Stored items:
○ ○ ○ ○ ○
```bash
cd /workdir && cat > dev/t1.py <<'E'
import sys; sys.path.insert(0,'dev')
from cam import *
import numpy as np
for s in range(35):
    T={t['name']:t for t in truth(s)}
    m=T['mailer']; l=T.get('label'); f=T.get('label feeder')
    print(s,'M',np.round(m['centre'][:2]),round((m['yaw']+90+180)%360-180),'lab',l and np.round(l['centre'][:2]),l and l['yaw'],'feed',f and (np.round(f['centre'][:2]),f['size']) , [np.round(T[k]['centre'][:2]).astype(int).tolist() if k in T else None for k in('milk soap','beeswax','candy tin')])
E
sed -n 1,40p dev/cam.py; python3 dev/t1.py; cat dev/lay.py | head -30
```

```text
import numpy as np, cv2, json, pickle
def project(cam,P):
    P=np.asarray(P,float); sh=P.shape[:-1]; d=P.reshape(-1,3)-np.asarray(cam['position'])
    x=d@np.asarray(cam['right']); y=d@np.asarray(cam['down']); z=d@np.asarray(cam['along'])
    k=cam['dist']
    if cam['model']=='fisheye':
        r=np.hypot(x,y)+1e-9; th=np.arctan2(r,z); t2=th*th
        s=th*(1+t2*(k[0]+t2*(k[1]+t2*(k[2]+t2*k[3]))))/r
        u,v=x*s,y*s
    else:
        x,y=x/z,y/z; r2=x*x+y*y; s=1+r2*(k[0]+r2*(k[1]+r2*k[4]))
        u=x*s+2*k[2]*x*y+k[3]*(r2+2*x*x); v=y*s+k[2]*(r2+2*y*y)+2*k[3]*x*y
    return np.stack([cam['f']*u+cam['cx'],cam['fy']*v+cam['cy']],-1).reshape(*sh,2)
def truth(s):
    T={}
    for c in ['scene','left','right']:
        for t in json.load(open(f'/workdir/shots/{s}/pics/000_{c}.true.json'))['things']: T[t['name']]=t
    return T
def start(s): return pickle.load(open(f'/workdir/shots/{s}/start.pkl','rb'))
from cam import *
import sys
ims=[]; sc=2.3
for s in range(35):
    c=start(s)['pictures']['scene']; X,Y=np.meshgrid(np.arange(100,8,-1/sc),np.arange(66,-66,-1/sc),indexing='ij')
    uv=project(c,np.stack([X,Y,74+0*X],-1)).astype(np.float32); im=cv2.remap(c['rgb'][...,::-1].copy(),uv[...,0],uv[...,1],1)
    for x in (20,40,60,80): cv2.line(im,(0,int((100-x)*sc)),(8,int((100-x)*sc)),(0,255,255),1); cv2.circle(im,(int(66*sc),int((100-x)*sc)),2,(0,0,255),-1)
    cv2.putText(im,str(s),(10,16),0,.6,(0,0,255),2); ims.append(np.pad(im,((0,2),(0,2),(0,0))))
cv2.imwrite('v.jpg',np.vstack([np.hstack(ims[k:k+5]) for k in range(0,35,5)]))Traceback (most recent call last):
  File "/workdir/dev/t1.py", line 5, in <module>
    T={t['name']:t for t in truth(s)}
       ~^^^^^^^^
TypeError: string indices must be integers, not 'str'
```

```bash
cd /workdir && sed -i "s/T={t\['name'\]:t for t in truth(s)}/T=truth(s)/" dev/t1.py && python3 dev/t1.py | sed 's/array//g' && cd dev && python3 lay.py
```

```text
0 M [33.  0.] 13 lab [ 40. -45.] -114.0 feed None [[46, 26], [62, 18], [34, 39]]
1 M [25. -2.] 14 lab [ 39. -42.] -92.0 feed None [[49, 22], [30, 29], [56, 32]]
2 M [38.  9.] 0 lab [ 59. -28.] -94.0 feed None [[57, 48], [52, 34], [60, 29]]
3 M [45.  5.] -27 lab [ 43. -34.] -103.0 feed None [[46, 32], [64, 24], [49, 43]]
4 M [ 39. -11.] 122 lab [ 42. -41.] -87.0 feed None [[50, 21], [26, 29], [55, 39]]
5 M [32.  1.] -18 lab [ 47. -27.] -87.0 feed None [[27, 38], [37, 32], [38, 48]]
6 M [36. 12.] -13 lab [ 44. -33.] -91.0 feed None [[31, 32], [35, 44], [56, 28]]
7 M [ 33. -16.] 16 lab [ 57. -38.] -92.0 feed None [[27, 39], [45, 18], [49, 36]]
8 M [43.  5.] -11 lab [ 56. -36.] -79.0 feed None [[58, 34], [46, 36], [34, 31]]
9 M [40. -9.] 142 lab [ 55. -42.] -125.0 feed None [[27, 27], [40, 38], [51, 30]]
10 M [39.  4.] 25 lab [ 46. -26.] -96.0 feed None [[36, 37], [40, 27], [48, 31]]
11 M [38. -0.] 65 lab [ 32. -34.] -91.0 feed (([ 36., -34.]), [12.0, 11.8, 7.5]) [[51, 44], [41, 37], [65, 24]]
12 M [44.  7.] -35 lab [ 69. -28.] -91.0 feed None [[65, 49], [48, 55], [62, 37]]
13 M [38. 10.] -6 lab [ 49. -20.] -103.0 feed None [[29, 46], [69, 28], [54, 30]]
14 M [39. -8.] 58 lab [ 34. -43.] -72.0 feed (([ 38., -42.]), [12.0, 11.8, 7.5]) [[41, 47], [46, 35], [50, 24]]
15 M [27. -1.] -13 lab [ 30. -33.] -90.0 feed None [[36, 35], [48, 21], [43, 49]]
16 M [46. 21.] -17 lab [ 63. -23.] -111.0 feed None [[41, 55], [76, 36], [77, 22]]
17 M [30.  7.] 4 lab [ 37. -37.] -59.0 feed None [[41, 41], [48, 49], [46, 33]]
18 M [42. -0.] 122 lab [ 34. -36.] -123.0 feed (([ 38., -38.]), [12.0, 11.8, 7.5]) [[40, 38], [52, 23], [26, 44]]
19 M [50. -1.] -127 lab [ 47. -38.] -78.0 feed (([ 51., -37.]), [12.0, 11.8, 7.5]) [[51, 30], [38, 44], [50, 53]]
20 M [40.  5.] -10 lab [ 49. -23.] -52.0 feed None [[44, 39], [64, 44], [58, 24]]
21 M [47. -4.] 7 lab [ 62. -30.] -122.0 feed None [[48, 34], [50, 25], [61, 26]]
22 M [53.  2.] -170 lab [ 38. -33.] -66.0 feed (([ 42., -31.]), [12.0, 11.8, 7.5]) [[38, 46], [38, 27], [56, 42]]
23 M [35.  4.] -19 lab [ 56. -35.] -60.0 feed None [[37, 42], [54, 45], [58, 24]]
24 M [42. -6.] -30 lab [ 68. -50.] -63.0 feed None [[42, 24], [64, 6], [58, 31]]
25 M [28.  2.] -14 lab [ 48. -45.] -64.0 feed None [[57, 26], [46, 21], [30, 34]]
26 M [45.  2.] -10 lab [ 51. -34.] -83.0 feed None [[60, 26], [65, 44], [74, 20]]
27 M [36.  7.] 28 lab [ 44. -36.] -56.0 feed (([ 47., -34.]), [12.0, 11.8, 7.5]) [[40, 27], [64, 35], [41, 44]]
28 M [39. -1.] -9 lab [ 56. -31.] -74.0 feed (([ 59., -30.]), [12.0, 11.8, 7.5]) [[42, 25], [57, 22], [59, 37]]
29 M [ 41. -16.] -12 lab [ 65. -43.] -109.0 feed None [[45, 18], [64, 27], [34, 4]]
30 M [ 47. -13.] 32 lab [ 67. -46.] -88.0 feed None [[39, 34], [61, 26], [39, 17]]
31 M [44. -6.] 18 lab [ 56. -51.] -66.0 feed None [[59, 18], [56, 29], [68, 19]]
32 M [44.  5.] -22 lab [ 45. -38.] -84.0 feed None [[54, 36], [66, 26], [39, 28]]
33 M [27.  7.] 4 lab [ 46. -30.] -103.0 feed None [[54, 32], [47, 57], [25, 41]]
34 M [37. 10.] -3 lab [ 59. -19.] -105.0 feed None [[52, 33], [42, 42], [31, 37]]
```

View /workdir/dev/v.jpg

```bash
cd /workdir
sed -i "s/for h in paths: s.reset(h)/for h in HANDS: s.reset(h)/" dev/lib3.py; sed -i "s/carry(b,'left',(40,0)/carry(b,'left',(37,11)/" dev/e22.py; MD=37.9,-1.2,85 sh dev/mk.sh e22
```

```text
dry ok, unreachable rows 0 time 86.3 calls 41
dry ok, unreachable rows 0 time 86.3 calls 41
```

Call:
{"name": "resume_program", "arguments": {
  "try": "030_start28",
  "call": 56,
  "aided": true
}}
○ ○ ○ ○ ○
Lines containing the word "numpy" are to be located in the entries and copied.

import numpy as np
import numpy as np, cv2, json, pickle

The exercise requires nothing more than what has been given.